Öffentliche Bekanntmachung
Öffentliche Bekanntmachung der Erteilung der Genehmigung des Bebauungsplanes „Neubau eines Verwaltungsgebäudes Jenaer Straße 40“ der Stadt Eisenberg/Thüringen
Der Stadtrat der Stadt Eisenberg/Thüringen hat in seiner öffentlichen Sitzung am 11.12.2025 den Bebauungsplan „Neubau eines Verwaltungsgebäudes Jenaer Straße 40“ in der Fassung vom 28.02.2025 gemäß § 10 Absatz 1 Baugesetzbuch (BauGB) als Satzung beschlossen (Beschlussnummer EIS-0488/2025). Der Saale-Holzland-Kreis erteilte die Genehmigung gemäß § 10 Abs. 2 BauGB des als Satzung beschlossenen Bebauungsplanes mit Bescheid vom 17.02.2026. Die Erteilung der Genehmigung darf nach § 10 Absatz 3 BauGB bekannt gemacht werden.
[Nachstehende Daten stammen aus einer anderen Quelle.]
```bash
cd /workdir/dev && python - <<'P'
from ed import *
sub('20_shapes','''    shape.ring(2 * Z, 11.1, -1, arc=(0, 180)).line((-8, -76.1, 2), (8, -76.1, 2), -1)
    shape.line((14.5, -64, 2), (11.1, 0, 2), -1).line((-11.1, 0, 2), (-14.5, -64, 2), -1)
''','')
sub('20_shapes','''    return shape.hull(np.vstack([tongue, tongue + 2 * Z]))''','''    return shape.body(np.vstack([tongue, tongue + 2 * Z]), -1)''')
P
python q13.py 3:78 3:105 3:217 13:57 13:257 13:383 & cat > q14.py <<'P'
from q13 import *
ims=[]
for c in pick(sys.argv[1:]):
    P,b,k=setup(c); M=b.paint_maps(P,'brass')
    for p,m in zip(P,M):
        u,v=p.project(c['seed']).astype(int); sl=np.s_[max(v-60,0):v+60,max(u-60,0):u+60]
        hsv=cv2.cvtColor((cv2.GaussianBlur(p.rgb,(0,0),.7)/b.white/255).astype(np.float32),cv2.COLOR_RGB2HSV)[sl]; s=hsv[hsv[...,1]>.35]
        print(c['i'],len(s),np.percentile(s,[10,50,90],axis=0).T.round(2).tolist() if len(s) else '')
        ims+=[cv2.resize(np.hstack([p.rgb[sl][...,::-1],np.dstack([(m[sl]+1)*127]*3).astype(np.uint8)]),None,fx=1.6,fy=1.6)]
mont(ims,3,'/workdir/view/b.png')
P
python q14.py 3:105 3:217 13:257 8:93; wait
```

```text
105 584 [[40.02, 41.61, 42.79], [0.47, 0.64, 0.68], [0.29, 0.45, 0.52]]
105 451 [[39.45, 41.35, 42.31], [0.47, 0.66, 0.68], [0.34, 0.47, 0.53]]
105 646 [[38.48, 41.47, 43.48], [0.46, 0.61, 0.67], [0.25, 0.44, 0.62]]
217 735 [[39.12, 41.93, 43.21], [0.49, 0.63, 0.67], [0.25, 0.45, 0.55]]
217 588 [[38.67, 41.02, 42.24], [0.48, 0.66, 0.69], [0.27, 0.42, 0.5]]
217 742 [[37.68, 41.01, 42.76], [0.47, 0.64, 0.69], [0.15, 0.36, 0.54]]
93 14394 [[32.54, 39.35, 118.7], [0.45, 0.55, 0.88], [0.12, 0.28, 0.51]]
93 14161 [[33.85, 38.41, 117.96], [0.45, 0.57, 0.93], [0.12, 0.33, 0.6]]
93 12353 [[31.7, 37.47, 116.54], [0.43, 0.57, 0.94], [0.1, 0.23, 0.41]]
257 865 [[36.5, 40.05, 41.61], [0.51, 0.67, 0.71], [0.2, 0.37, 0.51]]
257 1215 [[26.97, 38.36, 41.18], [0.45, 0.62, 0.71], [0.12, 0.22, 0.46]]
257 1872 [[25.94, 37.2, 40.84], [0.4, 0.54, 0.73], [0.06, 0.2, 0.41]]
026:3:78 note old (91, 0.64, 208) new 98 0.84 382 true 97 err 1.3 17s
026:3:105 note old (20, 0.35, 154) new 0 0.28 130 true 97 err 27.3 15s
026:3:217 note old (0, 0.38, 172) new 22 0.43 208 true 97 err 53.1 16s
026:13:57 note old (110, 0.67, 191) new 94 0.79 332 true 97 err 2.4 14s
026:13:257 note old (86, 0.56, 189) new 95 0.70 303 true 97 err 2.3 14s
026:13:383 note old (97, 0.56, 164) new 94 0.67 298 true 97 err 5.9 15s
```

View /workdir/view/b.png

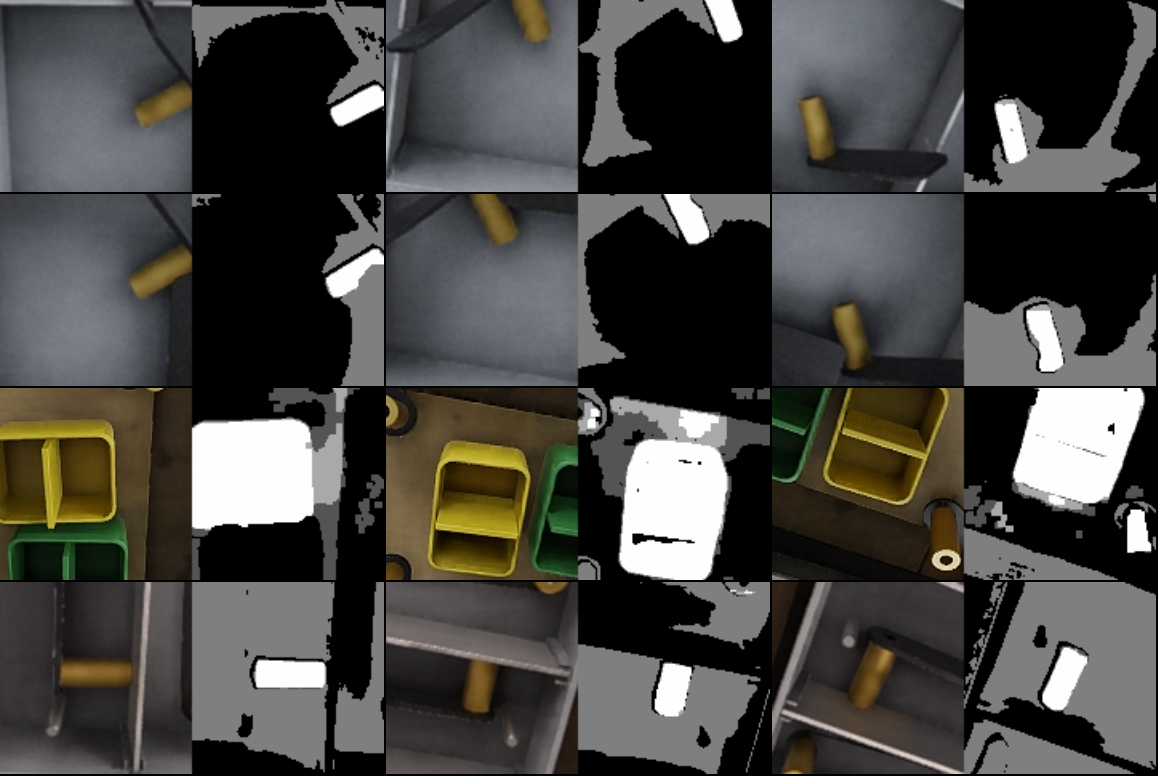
Die Erteilung der Genehmigung des Bebauungsplanes „Neubau eines Verwaltungsgebäudes Jenaer Straße 40“ der Stadt Eisenberg wird hiermit gemäß § 10 Absatz 3 Satz 1 BauGB ortsüblich bekanntgemacht. Mit der Bekanntmachung tritt der Bebauungsplan gemäß § 10 Absatz 3 Satz 4 BauGB in Kraft.
Der etwa 1,77 ha große Geltungsbereich umfasst die Flurstücke 1436/61, 2080, 2218/7, 2218/10 und 2218/11 der Flur 4 in der Gemarkung Eisenberg sowie das Flurstück 2079/30 der Flur 10 in der Gemarkung Eisenberg. Der Geltungsbereich wird im Süden durch den Geh- und Radweg entlang der Jenaer Straße, im Westen durch die Wohnbebauung entlang der Mönchsgasse, im Norden durch Ackerflächen und im Osten durch das Betriebsgelände eines Baustoffhandels, die Verkehrsflächen des nördlichen Armes des Kreisverkehrs Jenaer Straße / Saasaer Straße sowie das Betriebsgelände eines Bioheizkraftwerkes begrenzt. Die Lage des Geltungsbereiches ist im nachfolgenden Kartenausschnitt dargestellt.

Abb.: Lage des räumlichen Geltungsbereiches des Bebauungsplanes „Neubau eines Verwaltungsgebäudes Jenaer Straße 40“ der Stadt Eisenberg/Thüringen (grau eingefärbte Fläche mit schwarz gestrichelter Umrandung)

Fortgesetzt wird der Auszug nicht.